Além disso, emitem anualmente milhares de notificações às empresas de telecom para que retirem cabos, fios e equipamentos abandonados nos postes, regularizem sua ocupação e respeitem as normas de utilização da infraestrutura. Porém, por serem ligações clandestinas, na maioria dos casos é impossível identificar o “dono” do fio irregular para fazer uma intimação. 

Como a regulação da Anatel não exige a comprovação de contratos de compartilhamento com as distribuidoras de energia, o consumidor dos serviços de telecomunicação sequer sabe que pode estar sendo atendido por uma empresa em situação irregular.

Na falta dessa informação, o consumidor pode ser surpreendido pela interrupção do serviço de telecom pela eventual retirada dos fios clandestinos.

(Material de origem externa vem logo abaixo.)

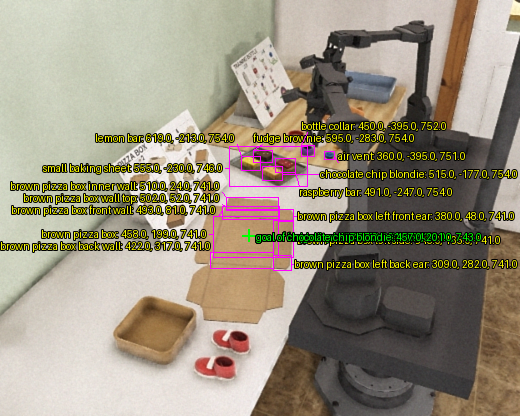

Além disso, é comum verificar, poucos dias depois da limpeza dos postes pelas distribuidoras, novas ocupações irregulares feitas por essas mesmas empresas de telecom que atuam ilegalmente, sem a devida fiscalização do setor e sem qualquer punição pela sua conduta 

Para enfrentar o problema de forma mais efetiva e assertiva, a Abradee defende que haja uma definição clara das sanções aplicáveis em casos de irregularidades, para que esta conduta não seja premiada.

É necessário ainda maior poder para regularização e a retirada, pelos agentes de telecomunicações, dos seus ativos que não estejam sendo utilizados.

Além disso, defendemos que a regulação incentive o compartilhamento de fibras entre agentes de telecomunicações, em especial, de empresas que pertençam ao mesmo grupo econômico e que utilizem mais de um ponto por poste, de forma a melhor atender a rápida expansão de empresas do setor.

E, para finalizar, é necessária a definição de preço regulado para a atividade de compartilhamento de infraestrutura, considerando as características sociodemográficas de um país continental e diverso como o Brasil.

As agências reguladoras – Anatel e Aneel – receberam documento da Abradee com as sugestões das distribuidoras para endereçar o problema atual e as empresas seguem à disposição para contribuir para o aperfeiçoamento da regulamentação sobre o compartilhamento de postes.

Acreditamos que uma governança clara permitirá uma solução efetiva do tema. O que precisamos são regras e regulação eficientes, capazes de nos ajudar a tomar a melhor decisão de gestão para os desafios que temos pela frente.


Marcos Madureira é presidente da Associação Brasileira de Distribuidores de Energia Elétrica (Abradee).